ImageJ2 v2.9.0⁵³ was used to quantify the overlapped expression of Cre within the Sox2⁺ area. First, we cropped the full ISH image to just include and equal area of the RL. We fit a mask to the Sox2 and Cre channels individually to outline the area with signal above a designated threshold. We then created a mask that contained the signal where Sox2 and Cre overlapped (Figure S7D). Because we were interested where Cre overlaps with the Sox2 signal, we calculated the percent overlap as the total area of overlap (Cre⁺/Sox2⁺) divided by the total area of Cre and multiplied by 100. This analysis was performed in 2 genotypes from 3 independent litters and across 3 sections of the RL in each animal. For the statistical test, we performed a mix model ANOVA to compare between genotypes using the lme4 package in R⁵⁴. This test allows us to account for variation in technical and biological replicates.

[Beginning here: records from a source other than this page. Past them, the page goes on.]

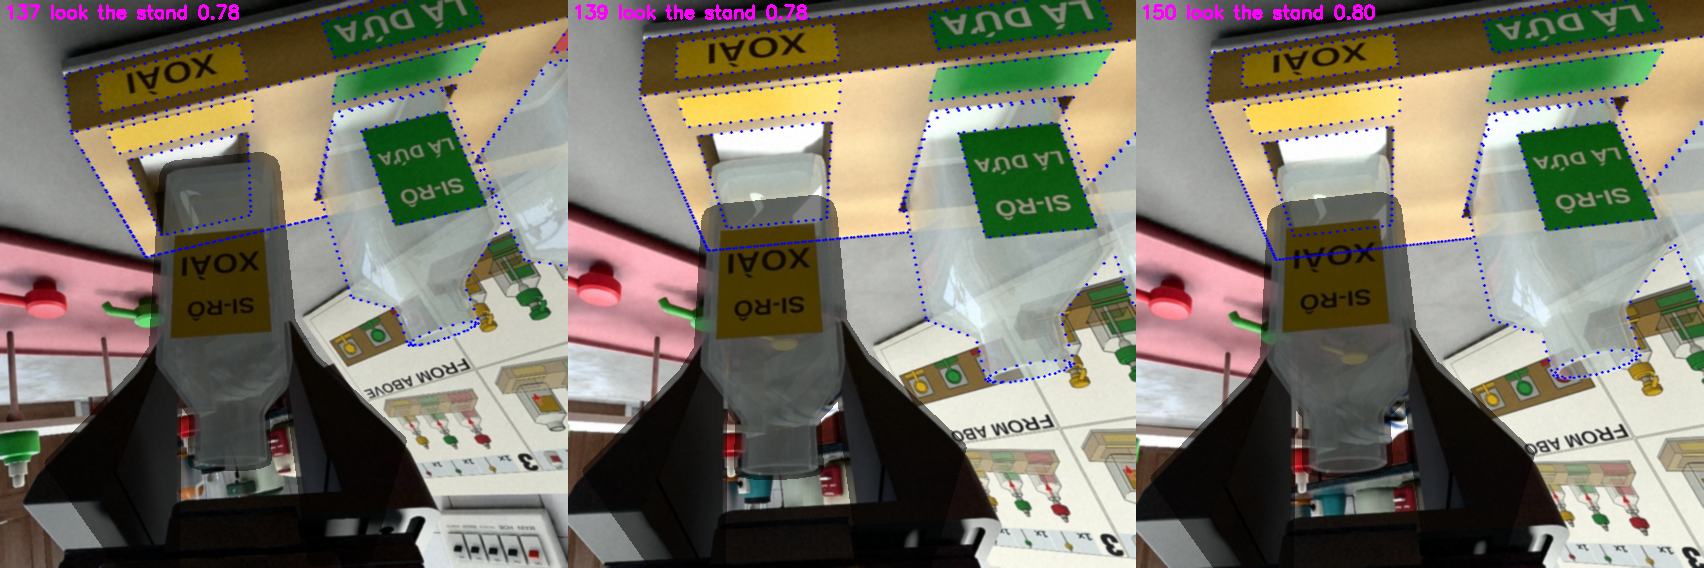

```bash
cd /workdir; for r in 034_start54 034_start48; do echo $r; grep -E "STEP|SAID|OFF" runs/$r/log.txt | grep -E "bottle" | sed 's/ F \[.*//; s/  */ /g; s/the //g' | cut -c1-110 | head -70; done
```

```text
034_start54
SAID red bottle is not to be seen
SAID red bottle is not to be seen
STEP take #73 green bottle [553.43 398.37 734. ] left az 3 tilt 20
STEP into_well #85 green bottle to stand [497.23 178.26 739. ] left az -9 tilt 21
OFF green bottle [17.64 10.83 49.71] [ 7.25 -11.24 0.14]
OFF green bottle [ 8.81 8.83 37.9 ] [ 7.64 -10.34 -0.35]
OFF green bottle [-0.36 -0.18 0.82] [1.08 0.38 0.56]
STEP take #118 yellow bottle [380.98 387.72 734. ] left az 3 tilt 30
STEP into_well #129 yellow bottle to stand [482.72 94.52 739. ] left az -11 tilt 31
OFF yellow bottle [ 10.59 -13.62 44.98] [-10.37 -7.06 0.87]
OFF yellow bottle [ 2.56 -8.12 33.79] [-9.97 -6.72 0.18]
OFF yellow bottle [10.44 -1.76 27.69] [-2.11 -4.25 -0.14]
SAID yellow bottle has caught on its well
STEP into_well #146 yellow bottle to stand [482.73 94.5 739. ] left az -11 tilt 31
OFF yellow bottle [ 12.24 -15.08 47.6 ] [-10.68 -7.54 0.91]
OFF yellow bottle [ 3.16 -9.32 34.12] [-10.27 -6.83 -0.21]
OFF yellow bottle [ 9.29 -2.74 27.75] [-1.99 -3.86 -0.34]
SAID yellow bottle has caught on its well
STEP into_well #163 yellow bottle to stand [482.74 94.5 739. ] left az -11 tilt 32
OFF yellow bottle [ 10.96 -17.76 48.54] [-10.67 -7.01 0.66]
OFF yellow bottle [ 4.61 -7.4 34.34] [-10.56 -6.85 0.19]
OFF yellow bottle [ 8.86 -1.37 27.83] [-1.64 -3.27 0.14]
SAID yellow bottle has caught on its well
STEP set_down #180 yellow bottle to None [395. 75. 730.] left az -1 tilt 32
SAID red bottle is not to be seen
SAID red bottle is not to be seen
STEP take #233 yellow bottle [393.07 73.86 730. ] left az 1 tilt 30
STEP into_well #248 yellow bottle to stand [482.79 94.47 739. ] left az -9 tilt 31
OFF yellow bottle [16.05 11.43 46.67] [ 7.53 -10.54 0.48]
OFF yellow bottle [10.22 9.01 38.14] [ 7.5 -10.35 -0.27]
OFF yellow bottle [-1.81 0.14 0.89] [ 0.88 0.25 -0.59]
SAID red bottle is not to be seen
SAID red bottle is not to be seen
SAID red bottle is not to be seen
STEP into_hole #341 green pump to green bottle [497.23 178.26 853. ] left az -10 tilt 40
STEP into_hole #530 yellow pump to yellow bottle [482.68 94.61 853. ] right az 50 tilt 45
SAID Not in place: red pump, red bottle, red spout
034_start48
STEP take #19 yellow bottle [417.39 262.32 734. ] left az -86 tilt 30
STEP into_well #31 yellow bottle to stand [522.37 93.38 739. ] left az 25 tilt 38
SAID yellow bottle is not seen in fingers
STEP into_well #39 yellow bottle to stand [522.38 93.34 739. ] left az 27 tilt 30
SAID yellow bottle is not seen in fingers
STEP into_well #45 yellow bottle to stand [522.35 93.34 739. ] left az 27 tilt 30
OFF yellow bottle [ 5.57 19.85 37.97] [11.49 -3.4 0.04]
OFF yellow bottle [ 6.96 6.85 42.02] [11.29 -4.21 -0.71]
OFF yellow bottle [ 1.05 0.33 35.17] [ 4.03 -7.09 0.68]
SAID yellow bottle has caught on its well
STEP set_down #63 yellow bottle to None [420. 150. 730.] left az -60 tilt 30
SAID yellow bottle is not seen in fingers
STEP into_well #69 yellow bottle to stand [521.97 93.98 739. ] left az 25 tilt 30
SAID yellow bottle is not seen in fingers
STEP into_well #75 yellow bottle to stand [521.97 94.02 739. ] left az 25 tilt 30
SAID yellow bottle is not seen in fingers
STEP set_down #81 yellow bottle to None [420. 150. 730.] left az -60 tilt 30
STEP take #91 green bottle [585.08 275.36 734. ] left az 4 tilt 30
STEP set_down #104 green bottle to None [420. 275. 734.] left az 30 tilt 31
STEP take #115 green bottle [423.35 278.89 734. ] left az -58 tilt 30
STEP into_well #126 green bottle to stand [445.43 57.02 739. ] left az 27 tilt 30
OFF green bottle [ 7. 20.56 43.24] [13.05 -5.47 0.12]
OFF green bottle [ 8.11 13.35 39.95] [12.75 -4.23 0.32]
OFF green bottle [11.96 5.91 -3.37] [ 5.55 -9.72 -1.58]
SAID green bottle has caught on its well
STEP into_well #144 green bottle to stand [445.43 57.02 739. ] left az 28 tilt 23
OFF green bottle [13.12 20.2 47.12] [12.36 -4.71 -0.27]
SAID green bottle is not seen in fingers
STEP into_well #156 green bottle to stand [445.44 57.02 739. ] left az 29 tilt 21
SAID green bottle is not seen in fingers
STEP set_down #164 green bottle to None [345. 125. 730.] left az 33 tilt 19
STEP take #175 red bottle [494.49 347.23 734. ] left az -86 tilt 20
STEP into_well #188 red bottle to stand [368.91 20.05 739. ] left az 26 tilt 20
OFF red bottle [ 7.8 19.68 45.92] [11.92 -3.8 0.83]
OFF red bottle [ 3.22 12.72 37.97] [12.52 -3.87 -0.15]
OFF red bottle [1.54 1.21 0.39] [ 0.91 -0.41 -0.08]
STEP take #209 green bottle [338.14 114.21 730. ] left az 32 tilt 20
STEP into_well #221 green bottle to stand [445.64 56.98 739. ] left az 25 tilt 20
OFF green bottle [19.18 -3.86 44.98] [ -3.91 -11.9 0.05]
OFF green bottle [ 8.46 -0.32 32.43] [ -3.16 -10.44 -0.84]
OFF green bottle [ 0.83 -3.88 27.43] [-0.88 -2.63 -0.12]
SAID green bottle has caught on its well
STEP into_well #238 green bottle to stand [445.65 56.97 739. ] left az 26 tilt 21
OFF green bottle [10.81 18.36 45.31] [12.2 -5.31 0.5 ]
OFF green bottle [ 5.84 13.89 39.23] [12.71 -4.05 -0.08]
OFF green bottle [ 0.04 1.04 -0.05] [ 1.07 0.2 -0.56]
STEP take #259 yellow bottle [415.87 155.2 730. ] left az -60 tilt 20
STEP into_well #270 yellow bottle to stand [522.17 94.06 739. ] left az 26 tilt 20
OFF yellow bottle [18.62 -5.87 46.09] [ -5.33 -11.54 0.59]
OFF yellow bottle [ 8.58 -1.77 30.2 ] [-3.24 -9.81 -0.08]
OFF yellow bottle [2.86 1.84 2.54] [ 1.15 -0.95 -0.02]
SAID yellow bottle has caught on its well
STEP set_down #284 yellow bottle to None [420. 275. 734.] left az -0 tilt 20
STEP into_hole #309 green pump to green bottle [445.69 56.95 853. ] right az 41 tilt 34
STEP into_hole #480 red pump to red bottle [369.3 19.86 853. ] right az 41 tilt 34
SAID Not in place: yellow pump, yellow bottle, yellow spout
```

Single Cell Computational Analysis

Data pre-processing

Using the 10x Genomics cloud with CellRanger Version v5.0.1, reads were aligned to a custom reference genome comprised of the mouse mm10 reference genome with the WPRE sequence added to detect cells expressing TdTomato. Using Seurat v3.5.1⁵⁵, filtered matrices from individual samples were filtered based on number of genes detected (nFeature) between 20000 and 8000, unique molecular identifiers (UMI, nCount) greater than 500, and percent mitochondria gene expression less than 0.4. Next, high confidence doublets as determined through the default parameters of DoubletFinder v2²⁰ were removed.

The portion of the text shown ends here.